Many financial services are struggling to move away from restrictive legacy systems because of resistance to change from the organizational culture.
Replacing systems and processes that employees have been working with for years can be tricky, even if businesses can see that these processes and systems are inefficient or prone to error. Often employees have a resistance to change and are used to or comfortable with these older processes, so are happy to continue with them, despite apparent flaws and delays.
For others, it’s simply that the legacy systems and manual processes are so deeply integrated into their organization and have been over many years. There is a perception that ripping out these legacy systems is a daunting task, costing a large amount of money and involving a process that takes place over years.

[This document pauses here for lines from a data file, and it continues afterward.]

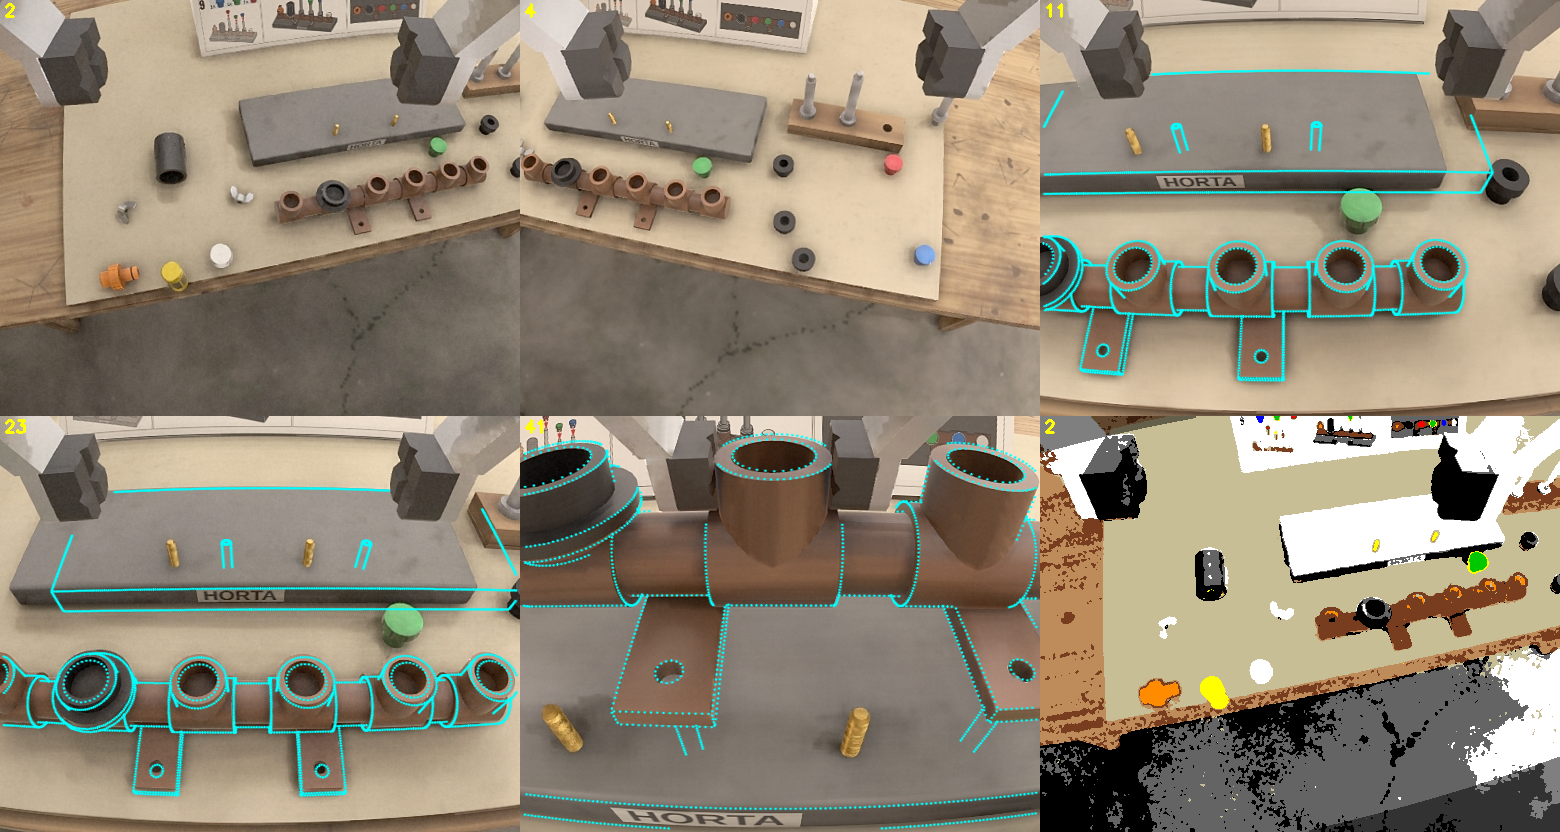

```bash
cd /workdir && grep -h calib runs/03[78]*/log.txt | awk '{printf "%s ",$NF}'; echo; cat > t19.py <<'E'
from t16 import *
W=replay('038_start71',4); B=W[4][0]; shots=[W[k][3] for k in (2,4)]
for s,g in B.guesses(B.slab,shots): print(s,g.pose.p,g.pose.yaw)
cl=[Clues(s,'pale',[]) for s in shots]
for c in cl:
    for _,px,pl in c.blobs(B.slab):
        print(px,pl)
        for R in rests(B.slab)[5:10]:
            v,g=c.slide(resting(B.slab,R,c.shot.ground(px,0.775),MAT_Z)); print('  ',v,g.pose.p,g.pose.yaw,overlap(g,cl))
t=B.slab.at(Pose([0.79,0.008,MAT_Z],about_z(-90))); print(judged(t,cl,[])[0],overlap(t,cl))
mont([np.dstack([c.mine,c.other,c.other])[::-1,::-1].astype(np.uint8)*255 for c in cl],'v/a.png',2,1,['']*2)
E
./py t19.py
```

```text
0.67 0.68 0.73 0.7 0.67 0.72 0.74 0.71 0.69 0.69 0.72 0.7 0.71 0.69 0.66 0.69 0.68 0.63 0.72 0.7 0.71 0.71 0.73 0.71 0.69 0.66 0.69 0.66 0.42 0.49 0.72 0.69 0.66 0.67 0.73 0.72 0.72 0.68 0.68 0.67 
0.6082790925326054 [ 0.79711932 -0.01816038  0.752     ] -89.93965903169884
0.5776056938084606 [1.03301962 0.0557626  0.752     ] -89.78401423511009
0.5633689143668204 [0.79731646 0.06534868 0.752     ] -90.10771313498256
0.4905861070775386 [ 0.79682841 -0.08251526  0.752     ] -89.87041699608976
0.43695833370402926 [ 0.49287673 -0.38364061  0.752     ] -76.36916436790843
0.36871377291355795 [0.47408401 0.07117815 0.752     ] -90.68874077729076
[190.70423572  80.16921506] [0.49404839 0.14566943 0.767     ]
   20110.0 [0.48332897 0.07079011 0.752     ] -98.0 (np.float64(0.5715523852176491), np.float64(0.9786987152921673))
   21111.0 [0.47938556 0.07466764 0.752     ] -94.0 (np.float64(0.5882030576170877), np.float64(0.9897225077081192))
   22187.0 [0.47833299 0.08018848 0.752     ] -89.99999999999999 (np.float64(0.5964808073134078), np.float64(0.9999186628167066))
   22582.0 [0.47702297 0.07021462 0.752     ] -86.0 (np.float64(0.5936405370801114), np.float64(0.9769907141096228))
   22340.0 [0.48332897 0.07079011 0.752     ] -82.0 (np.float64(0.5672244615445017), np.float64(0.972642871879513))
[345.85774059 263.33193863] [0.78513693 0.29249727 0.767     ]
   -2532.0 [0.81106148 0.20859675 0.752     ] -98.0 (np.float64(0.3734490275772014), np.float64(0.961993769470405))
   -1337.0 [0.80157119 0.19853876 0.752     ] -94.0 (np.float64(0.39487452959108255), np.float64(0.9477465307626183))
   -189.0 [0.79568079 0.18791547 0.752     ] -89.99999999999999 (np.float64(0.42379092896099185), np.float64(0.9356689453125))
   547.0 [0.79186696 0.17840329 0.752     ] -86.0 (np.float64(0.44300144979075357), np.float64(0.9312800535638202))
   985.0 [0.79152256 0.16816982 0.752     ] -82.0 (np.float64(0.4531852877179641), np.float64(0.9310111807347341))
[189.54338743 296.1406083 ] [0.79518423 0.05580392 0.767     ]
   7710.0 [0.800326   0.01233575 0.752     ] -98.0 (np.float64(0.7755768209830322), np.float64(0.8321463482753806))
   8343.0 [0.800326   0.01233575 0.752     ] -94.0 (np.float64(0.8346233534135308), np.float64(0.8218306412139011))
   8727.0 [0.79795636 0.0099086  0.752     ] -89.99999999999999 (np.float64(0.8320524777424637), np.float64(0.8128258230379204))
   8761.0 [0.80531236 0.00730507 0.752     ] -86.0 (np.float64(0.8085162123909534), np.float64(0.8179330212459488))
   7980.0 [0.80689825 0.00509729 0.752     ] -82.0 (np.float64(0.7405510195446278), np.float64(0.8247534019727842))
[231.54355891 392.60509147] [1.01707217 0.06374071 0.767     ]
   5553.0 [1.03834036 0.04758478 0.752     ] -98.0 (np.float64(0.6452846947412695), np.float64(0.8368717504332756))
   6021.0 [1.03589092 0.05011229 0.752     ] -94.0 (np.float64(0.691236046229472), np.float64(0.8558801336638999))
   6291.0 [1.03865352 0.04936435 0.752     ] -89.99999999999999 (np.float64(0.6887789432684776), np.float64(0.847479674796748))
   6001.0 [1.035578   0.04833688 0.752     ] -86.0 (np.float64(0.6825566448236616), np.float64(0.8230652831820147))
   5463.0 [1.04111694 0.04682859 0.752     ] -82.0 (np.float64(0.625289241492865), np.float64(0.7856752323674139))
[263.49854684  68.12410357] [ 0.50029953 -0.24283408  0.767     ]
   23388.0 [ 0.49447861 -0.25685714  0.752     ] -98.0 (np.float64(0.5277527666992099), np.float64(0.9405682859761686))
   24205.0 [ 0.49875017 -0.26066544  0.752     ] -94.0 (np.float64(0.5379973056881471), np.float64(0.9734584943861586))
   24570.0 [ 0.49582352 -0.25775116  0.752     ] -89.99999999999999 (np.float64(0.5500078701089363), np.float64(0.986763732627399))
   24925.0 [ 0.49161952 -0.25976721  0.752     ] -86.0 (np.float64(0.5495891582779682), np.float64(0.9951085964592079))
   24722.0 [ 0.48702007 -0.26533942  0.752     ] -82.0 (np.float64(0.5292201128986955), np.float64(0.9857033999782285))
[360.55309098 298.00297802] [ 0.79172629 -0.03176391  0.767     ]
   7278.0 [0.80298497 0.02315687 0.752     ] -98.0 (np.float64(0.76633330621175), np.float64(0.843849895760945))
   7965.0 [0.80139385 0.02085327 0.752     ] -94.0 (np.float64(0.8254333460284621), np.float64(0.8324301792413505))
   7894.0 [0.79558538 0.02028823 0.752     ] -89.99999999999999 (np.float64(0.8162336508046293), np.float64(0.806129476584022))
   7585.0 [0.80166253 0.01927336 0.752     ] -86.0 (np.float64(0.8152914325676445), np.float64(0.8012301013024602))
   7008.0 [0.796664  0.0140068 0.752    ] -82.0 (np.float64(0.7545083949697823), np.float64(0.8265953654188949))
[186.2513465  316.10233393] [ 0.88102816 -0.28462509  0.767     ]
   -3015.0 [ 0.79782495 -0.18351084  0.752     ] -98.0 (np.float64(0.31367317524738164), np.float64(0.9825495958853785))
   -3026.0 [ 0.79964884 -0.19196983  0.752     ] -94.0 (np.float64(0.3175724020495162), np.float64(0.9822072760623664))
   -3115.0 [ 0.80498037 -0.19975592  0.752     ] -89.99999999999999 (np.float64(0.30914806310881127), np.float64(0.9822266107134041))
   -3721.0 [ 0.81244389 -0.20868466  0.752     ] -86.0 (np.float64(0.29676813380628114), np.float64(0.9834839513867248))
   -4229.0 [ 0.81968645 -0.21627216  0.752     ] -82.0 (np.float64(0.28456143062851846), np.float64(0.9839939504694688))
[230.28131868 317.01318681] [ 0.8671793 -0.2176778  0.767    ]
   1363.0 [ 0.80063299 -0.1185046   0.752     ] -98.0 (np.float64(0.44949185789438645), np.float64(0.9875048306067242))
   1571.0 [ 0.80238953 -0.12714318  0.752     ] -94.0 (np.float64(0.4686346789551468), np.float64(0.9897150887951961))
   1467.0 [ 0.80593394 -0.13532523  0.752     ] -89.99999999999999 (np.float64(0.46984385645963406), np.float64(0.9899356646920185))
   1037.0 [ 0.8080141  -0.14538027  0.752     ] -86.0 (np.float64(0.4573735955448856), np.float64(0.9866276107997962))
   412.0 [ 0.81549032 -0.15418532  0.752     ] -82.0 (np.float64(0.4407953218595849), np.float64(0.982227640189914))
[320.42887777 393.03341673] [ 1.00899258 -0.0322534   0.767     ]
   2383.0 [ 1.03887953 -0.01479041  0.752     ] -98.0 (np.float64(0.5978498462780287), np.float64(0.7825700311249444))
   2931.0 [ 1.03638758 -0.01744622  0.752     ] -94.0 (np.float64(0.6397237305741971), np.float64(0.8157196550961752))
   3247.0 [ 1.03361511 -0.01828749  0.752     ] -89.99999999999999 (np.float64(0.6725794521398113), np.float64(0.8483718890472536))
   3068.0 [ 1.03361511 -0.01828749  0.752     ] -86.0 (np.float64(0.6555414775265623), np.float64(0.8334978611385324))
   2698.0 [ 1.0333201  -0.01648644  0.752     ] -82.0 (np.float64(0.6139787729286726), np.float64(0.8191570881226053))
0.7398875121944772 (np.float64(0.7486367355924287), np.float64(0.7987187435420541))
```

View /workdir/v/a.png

Many don’t realize that continuing with these inefficient systems will cost them more in the long run.
However, more and more businesses are now beginning to recognize the importance of investing in transforming their data management processes and are looking to prioritize this in their digital transformation efforts moving forward.
Our research found that almost half of businesses (46%) say data reconciliations are more important to their business in 2021 compared to previous years, and a further 45% say they are actively investing in ways to improve data reconciliation.
Intelligent Data Automation (IDA) platforms help financial services organizations to achieve their goals in improving data management processes.
Automation reduces the level of human intervention required in data management. This not only increases organizational speed and agility but also frees up an employee’s time to focus on less menial tasks allowing them to add more value to the business. And with clearer reporting and insights thanks to automation, the data businesses produce can be used more effectively to foster innovation.
IDA enables businesses to control all financial, operational, and commercial data across the organization in a holistic way. And as IDA platforms can be customized to sit alongside legacy systems, it is ideal for financial service organizations who are not keen on making the big decision to rip out legacy systems, whilst also gaining the data benefits of doing so.
Our data reconciliation research shows that already, two-thirds (66%) of financial service organizations expect solutions that automate manual processes to be one of their top investment focuses over the next three years, whilst 68% plan to have fully automated their reconciliation within the next five years.
This increased focus on moving away from manual processes and legacy software is a huge positive for the financial services industry, one that will save them from the potentially costly ramifications of incorrect data, especially as data regulations continue to tighten.